Well, while critics overreact a lot, it's been really disappointing seeing a bunch of live action movies insert pointless crap. Transformers and Spiderman or Ironman, I can understand because you can't really do those movies without CG. But when you have Bruce Willis in Die Hard (the last one) where nothing is supernatural, why throw in a CG car rolling down the street or a helicopter spinning out of control if you can have a real one?
Cheap little things like that, with fake shrapnel flying out of an explosion and zooming towards the screen. It gets tiring. I think the reason so many early action movies were awesome was because people admired the fact that directors/stunt people/whatever staff took the time to choreograph real shit happening, as opposed to throwing in a random flipping car that in no way matches the lighting or size perspective of the rest of the scene. It's been in movies such as Air Force One, Live Free or Die Hard, this Indiana Jones.
Hell even in Ironman they constructed a real suit for Downey Jr to wear during up close scenes, and that little mask/neck thing that flips up in the movie actually functions and isn't a tired CGI pizazz thing.

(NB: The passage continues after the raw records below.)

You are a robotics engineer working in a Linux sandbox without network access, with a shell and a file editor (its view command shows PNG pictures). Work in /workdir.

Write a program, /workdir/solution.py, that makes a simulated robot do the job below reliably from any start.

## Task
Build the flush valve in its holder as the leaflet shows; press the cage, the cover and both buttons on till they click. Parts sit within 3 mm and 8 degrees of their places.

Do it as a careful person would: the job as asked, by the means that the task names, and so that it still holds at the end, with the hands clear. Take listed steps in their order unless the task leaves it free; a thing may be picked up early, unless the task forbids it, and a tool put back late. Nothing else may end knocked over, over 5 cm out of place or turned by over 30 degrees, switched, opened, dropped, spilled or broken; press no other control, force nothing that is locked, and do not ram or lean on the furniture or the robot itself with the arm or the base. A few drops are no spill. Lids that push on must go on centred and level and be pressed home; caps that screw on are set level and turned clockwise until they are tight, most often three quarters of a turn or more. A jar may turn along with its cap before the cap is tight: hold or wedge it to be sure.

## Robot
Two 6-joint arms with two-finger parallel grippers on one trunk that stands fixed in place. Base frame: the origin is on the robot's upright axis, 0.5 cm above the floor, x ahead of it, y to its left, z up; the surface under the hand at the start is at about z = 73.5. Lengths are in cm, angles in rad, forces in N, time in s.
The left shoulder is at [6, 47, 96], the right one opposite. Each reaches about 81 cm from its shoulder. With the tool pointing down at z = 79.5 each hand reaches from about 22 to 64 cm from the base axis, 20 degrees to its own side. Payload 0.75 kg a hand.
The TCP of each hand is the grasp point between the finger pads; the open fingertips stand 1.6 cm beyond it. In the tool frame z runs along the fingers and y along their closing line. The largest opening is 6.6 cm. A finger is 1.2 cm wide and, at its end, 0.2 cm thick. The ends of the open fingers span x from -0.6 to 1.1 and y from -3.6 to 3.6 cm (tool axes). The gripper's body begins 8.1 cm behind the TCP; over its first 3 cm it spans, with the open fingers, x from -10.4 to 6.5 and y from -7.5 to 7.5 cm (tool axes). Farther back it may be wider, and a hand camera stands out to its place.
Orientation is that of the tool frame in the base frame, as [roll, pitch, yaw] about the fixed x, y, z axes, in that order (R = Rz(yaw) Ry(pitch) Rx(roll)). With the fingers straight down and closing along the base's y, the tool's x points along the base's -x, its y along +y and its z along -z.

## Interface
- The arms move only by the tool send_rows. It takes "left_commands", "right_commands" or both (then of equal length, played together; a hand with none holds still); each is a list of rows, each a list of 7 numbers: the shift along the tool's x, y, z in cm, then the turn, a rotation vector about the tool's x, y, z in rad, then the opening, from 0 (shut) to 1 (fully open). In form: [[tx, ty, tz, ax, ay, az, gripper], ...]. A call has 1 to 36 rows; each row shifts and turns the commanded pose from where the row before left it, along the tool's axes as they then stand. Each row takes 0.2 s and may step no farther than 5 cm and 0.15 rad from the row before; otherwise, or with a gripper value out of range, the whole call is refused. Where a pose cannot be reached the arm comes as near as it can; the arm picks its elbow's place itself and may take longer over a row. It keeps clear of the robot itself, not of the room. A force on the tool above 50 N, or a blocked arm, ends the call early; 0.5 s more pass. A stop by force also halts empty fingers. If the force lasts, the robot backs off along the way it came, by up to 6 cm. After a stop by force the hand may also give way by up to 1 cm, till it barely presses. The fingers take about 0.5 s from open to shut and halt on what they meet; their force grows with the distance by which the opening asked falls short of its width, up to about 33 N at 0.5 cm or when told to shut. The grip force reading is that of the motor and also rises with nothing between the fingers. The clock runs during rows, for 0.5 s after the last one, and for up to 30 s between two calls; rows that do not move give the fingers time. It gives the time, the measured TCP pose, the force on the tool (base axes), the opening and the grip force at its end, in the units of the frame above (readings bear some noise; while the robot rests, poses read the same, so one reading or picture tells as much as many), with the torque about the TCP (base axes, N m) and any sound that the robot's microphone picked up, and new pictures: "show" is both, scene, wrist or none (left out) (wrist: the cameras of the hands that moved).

But I do hate when people argue over the decisions a character makes, or nitpicks all the details of a scene. "Uhm, there's no way a piece of metal can fall out of a sky and then hover in mid air before its thrusters kick in." Yeah who cares, it's freakin Starscream and it's a freakin sci fi movie. The only movies that I think do deserve some kind of nitpicking are those claiming to tell the true story of some political event, or a film claiming to be historically accurate. But people sure missed it with 300.